"Melvin. Masuk yok! Lumutan ni gue nungguinnya," ajak Arkan setelah menunggu lama duduk di depan kamar rawat inap Geraldi.
Melvin mengangguk. Kemudian mengikuti Arkan masuk ke kamar rawat inap Geraldi.
"Njir, muka lo. Habis digebukin berapa orang lo?" ucap Arkan ketika melihat wajah Geraldi terdapat beberapa luka.
"10 orang–"
"Seriusan lo? Terus gimana?"
"Ya gak gimana gimana."
"Gimana ceritanya dah?" tanya Melvin yang ikut mendengarkan.
"Awalnya ada sekitar 15 orang ngikutin gue." Geraldi memulai ceritanya.
"Mereka naik motor?" tanya Arkan.
"Yaiyalah naik motor lu kata mereka naik ojek," timpal Melvin.

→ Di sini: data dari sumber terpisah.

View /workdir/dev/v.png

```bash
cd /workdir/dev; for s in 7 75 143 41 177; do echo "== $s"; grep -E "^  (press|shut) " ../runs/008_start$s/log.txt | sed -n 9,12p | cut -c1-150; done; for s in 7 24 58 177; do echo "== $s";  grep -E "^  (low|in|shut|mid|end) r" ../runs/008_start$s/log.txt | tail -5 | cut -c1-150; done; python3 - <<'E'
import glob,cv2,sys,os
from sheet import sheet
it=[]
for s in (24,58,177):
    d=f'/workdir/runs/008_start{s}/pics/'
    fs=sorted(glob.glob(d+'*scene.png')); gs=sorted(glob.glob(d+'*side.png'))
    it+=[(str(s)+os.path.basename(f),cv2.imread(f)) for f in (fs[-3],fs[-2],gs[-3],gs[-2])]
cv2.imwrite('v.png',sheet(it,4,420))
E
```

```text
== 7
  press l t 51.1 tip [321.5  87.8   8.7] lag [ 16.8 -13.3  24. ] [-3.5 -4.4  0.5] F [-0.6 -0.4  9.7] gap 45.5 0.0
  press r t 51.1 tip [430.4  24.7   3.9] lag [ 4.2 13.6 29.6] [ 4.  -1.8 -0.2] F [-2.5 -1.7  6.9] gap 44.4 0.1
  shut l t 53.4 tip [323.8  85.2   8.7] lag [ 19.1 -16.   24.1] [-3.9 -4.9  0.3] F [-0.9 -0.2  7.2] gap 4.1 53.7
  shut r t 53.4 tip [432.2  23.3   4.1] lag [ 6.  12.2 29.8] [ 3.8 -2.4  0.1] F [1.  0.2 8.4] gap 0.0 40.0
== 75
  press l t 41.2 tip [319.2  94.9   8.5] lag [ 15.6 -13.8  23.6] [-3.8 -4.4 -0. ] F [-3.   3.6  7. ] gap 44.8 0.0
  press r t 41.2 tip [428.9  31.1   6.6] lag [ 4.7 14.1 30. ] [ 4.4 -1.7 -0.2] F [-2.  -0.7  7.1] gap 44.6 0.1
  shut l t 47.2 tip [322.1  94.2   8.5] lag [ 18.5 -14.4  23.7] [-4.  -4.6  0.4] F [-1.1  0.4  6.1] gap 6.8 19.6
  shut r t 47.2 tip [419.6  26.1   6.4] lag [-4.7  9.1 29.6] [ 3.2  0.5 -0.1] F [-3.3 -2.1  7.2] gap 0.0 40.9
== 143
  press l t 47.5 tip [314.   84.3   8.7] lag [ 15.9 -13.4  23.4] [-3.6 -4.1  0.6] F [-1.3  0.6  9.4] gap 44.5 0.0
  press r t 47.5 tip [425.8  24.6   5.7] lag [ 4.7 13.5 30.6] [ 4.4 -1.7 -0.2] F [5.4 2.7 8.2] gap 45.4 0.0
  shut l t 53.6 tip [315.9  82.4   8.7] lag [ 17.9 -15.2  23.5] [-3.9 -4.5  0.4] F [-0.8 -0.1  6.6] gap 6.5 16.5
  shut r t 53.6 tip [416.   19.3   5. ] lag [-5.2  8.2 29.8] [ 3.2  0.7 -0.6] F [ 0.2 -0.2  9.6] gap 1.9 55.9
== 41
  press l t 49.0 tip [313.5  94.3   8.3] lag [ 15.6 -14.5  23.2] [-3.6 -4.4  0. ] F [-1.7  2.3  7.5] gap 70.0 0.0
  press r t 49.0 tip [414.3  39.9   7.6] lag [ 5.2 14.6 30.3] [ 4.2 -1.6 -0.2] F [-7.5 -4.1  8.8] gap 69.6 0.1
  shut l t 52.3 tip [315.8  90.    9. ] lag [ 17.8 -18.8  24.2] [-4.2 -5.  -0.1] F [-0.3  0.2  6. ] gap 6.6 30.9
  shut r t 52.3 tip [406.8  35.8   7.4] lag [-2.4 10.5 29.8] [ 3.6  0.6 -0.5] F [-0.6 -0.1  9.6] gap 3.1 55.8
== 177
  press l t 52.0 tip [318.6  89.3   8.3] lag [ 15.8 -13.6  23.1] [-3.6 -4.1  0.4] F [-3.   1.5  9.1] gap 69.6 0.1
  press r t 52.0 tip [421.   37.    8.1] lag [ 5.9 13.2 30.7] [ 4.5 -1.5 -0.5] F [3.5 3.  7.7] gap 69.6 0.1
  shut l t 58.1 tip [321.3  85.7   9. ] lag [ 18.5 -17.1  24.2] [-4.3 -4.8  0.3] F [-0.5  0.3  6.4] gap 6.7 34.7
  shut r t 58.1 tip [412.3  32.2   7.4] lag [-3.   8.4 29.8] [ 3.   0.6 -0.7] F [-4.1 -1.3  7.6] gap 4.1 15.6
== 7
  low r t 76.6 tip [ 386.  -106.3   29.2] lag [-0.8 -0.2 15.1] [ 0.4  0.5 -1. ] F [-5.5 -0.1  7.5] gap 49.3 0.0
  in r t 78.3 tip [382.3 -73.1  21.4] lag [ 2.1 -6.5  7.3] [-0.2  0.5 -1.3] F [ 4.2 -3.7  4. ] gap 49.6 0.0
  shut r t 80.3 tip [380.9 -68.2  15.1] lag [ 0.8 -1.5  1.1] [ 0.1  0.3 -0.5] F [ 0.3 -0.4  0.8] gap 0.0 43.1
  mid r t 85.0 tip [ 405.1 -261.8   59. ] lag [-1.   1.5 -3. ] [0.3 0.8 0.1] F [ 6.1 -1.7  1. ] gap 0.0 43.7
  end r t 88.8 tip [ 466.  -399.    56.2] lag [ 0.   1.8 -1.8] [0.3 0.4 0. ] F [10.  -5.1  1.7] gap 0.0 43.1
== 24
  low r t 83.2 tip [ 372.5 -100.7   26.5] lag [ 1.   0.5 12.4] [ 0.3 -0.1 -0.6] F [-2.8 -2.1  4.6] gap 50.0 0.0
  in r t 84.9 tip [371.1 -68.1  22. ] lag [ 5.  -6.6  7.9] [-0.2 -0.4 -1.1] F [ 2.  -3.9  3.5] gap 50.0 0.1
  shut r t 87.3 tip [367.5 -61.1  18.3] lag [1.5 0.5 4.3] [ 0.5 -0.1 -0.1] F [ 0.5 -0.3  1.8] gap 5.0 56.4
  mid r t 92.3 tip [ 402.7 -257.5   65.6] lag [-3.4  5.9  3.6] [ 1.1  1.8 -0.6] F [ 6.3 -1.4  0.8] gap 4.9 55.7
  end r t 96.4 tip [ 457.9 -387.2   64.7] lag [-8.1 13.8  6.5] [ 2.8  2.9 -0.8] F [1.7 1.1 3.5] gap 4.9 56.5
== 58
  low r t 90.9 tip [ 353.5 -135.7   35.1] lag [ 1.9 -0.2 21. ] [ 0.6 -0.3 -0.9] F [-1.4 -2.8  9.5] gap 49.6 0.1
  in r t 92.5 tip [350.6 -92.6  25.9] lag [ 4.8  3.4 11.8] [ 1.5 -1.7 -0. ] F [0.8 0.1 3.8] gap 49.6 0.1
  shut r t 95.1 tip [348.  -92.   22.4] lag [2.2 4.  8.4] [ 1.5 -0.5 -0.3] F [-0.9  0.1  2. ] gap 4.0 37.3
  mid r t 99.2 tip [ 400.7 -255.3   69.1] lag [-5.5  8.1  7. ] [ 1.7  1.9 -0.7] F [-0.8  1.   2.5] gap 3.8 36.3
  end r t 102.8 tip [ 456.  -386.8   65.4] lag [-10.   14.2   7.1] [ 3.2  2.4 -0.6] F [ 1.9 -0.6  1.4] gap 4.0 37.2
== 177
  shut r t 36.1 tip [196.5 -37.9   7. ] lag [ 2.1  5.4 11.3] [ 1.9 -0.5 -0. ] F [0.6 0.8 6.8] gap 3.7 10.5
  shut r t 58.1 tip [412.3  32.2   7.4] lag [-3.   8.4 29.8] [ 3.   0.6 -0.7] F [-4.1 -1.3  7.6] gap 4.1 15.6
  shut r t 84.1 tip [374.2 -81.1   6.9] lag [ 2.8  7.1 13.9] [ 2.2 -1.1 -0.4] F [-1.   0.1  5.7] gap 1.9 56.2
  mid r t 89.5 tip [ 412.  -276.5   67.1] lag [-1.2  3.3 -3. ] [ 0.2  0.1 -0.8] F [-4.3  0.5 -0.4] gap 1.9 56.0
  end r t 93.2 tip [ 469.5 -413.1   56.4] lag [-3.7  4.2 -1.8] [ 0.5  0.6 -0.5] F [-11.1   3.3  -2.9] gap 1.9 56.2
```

"Yaelah gue kan cuman nanya."
Geraldi menggelengkan kepala melihat kelakuannya temannya. "Terus gue ngebutin motor gue pas lampu merah. Nah pas disitu mereka banyak yang kehalau sama mobil-mobil dari arah lain."
Melvin dan Arkan mengangguk pertanda mengerti dengan apa yang diucapkan Geraldi.
"Kenapa lu gak banyak ngelewatin belokan, kan lumayan buat lepas dari kejaran mereka." Melvin menimpali.
"Gue udah ngelakuin hal itu, tapi tetep mereka ngejar gue."
"Mereka bisa ngejar lo? Apa jangan-jangan mereka anak motor?"
Arkan menjentikan jarinya. "Nah, gue sepemikiran sama lo."
Geraldi menaikkan sebelah alisnya. "Kenapa gue gak kepikiran soal hal itu ya?" batinnya.
"Lo tau siapa mereka?" tanya Melvin lagi.
Geraldi menggeleng. "Gue gatau siapa mereka."
Geraldi berdiri dari tempatnya, dan tangannya mengepal. Entah mengapa, fikirannya tertuju pada Daffan. Apa Daffan mau bales dendam? Lagian gue gak punya masalah sama anak motor lain. Geraldi membatin. "Apa jangan-jangan–"
"Wow Ger, lo gak boleh nyimpulin gitu aja," ucap Melvin seolah-olah mengerti siapa yang Geraldi maksud.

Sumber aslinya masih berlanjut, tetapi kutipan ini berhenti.